Racism is the product of capitalism and the attempt by the ruling class to divide workers and other oppressed masses from rising up together against their oppressors. Racial politics is promoted by the Democratic Party and allied media such as the New York Times for the same essential purpose. They seek to interpret every social issue—poverty, unemployment, the impact of the pandemic, health care, education—as a racial issue, thereby concealing the basic dividing line in society—class—and diverting attention from the capitalist system itself.

There is nothing democratic or progressive about the mandating of quotas of different races at schools or workplaces. Such policies advance an agenda of special privilege for one identity over others, rather than a fight for full equality and the right to free higher education for all.

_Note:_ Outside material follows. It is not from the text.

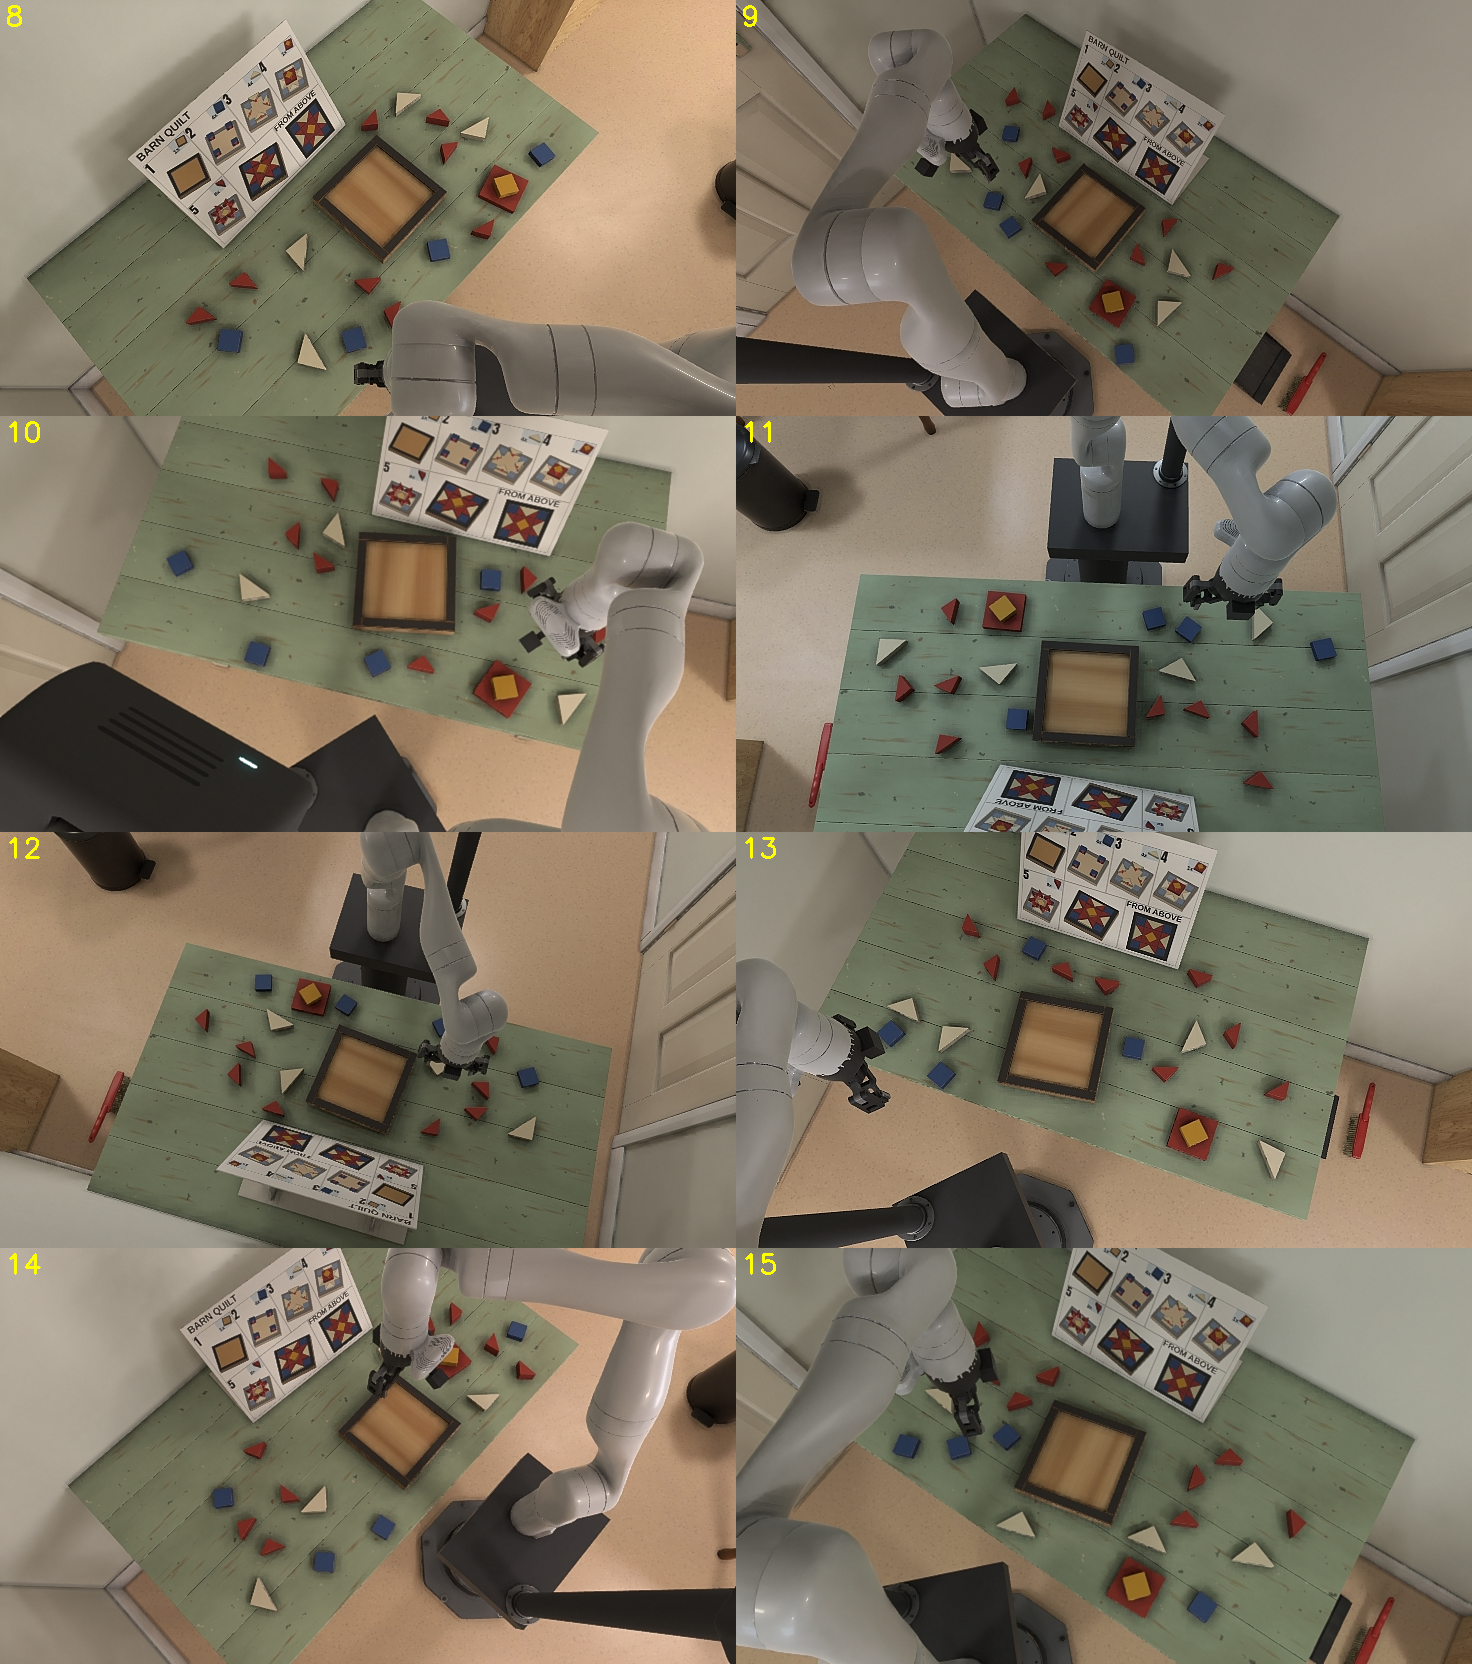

For every black student who is admitted or professor who is hired on the basis of quotas, there is another student or professor who is deprived of the position, whether Latino, white, Asian, Pacific Islander, Native American or multi-racial. This can only foment racial divisions, especially as the right to education is being shredded by the ruling elite.

Calls to stipulate the percentage of races at elite American universities come as most US colleges and universities brace for a historic round of budget cuts triggered by the pandemic, surpassing those imposed in the aftermath of 2008.

In California, the home of Stanford University, the hardest hit will be the California Community College (CCC) system. The CCC has 2.1 million students across 115 colleges, making it the largest higher education system in the country. Democratic Governor Gavin Newsom’s budget calls for a nearly $1 billion cut in the CCC’s funding next year alone.

The California State University system, the largest university system in the country, will lose $400 million, and the University of California will be cut by $363 million under Governor Newsom’s plan.

A genuinely egalitarian and progressive demand for education is the call for everyone to receive job placement and free, high quality education through the diversion of the trillions of dollars that go for war and their redirection and redistribution to meet social needs. These benefits should not be distributed according to gender, sexual orientation, ethnicity, race, nationality or age, but be made available freely and equally to all. The wealth already amassed at the top of society makes this possible. Trillions of dollars should go to programs to expand scientific research, educate the broad mass of the population, not just the elite, and solve critical problems such as global warming, cancer and COVID.

Ending racism means ending the system of class oppression that spawns it, not promoting racial quotas within a staggeringly unequal society.

This basic social right will be won, and can only be won, through the unification of all workers and youth within the US and internationally in a revolutionary social and political struggle for workers’ governments and socialism—the radical restructuring of the global economy to meet the social needs of all, as opposed to the parasitic, private interests of the ruling class.